The EU Goes Fishing for an Antitrust Case Against Apple - But There's One Problem
by Alec Stapp, Chief Economic Strategist
On Tuesday, the EU announced it had opened two antitrust investigations into Apple — one concerning the company’s mobile payment system, Apple Pay, the other looking into Apple’s conduct in managing its App Store and how it treats third party developers.
For some apps, Apple requires developers to use its proprietary in-app purchase system and forbids developers from telling users in the app that they can make purchases outside the app (and thus let the developer avoid paying Apple’s fee). The European Commission will investigate whether these policies violate EU competition rules.
The announcement from the EU offers no details on what the Apple Pay investigation will entail, but it might look into the limits Apple has placed on access to the Near Field Communication (NFC) functionality — which enables contactless payments — of its iPhone and Apple Watch devices.
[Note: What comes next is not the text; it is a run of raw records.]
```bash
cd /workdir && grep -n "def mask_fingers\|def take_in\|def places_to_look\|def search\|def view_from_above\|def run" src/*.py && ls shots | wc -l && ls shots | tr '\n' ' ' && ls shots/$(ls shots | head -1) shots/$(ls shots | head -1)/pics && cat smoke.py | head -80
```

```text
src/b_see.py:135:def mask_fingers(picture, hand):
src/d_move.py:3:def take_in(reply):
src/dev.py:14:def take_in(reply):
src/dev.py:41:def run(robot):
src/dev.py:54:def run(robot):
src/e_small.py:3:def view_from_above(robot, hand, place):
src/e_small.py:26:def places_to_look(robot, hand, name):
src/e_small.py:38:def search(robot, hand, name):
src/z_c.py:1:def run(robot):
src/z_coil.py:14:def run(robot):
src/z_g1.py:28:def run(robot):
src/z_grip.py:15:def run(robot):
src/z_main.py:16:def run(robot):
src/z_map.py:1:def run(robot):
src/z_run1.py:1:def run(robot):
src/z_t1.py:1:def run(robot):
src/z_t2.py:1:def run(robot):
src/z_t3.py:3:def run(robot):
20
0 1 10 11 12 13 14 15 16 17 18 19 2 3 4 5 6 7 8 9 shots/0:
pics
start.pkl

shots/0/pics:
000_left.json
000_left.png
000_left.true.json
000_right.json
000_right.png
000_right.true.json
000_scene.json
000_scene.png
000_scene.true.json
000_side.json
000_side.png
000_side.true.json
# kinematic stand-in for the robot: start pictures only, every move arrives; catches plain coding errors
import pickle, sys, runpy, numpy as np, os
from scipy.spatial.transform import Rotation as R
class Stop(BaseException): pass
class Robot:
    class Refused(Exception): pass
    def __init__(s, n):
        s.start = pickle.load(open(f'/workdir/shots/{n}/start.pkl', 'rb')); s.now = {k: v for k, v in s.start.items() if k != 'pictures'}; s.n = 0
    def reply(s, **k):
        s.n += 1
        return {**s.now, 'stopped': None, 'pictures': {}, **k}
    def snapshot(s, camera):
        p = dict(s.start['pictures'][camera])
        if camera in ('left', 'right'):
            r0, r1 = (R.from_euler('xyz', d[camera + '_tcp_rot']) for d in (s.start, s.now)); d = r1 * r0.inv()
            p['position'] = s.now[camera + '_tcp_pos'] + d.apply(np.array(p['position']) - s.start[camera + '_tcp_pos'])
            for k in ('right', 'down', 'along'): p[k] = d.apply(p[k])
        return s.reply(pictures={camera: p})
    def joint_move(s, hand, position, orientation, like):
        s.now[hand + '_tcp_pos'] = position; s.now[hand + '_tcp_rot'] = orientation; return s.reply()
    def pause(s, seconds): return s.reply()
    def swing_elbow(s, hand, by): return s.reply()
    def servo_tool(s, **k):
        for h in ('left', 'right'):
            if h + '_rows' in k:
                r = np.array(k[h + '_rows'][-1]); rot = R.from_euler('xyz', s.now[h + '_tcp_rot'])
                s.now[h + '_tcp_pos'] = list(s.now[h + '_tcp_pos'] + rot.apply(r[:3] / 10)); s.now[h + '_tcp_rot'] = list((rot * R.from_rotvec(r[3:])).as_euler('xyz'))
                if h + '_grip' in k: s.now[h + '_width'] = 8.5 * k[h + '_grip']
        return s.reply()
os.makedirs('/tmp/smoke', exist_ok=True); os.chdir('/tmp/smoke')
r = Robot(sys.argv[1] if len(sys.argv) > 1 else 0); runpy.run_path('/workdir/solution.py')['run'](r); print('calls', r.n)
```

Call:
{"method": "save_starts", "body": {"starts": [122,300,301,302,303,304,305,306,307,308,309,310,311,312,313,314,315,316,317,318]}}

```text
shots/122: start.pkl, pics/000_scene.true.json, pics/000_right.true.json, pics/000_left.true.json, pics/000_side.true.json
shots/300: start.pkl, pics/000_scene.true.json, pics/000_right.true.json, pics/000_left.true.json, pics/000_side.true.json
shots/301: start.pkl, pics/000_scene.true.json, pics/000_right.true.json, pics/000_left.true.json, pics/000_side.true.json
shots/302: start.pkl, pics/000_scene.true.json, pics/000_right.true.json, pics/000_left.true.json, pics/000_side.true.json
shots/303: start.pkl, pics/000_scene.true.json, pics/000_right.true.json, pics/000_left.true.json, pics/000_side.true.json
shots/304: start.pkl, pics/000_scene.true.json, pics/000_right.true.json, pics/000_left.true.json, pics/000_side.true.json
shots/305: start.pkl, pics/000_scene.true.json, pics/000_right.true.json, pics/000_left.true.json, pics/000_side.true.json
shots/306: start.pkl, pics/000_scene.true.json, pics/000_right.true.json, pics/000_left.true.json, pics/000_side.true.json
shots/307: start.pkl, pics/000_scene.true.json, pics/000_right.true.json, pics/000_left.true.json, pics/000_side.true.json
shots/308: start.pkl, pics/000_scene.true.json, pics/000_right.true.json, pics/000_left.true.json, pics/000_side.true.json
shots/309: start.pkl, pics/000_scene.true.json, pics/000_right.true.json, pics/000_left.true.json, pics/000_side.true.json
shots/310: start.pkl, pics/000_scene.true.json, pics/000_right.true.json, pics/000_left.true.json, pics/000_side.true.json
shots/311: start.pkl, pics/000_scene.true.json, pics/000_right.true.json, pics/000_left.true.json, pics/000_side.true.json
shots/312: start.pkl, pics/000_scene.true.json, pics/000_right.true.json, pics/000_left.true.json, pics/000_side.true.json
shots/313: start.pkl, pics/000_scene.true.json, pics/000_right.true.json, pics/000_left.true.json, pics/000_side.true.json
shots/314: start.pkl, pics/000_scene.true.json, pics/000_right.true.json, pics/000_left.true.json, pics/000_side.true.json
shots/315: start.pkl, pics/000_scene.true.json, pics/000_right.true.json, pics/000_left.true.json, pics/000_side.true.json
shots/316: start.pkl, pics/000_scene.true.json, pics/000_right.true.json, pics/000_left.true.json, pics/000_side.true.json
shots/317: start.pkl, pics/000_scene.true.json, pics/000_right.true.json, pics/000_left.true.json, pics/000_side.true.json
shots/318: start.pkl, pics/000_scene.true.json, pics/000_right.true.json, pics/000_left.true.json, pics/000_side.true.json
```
In the US, under the consumer welfare standard, an investigation like this would need to show (1) that Apple was dominant in a relevant product market, (2) that its conduct was anticompetitive, and (3) that it harmed consumers. In a hypothetical US case, Apple could plausibly argue in its defense that a tight integration between hardware and software is a key selling point for consumers, including Apple Pay for payments. Apple might also point out that a tightly curated App Store benefits consumers by improving security and increasing trust.